Sir Vince said he was announcing his departure now to pave the way for a leadership contest so a 12-week leadership contest can begin in May.

‘I wanted to set it out so that there’s an orderly process of succession and the next generation can come through rather than chaotic power struggles you’re seeing inside the Tory party and Labour party so I wanted us to do better than that,’ he said.

His decision to step down will mean he is able to spend more time with his family, he said, adding: ‘My wife Rachel has been very supportive and doesn’t mind me doing it and has come round the country with me, but she would like to spend more time with me. I think she will see it as a bonus that she sees me more.’

He added: ‘I’ll be continuing as an MP. I want to get back to writing books again in my spare time.’

Sir Vince said he was planning a follow-up to his political thriller Open Arms which was published in 2017, and a non-fiction book about politicians who have changed the way we look at economics, from the US founding father Alexander Hamilton to Margaret Thatcher.

 

Party members got an email at the exact same moment the tweet was posted.

This has been a dramatic week in Parliament with Theresa May’s Brexit proposals heavily defeated, and a very clear statement that a ‘no deal’ Brexit must be avoided. It is now clear that Brexit will be postponed, and very possibly stopped.

The future is very uncertain but despite Labour’s continued prevarication, there is still a real chance of securing a People’s Vote and, indeed, of stopping Brexit.

The fact that these possibilities are still alive is a great tribute to our Party. Unlike the Tories and Labour, we never saw it as our duty to ‘deliver Brexit’.

The tribute is primarily to you as members, for marching and campaigning so energetically. Thank you for securing the progress we have made.

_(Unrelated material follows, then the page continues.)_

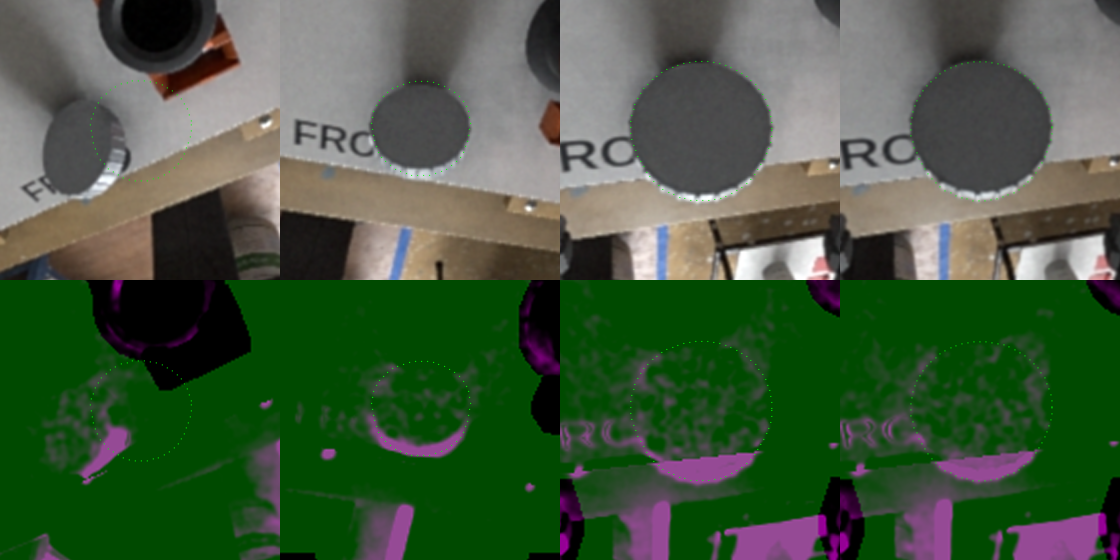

I indicated last year that once the Brexit story had moved on, and we had fought this year’s crucial local elections in 9,000 seats across England, it would be time for me to make way for a new generation. I set considerable store by having an orderly, business-like, succession unlike the power struggles in the other parties.

So I wanted you, our members, to know that, assuming Parliament does not collapse into an early General Election, I will ask the party to begin a leadership contest in May.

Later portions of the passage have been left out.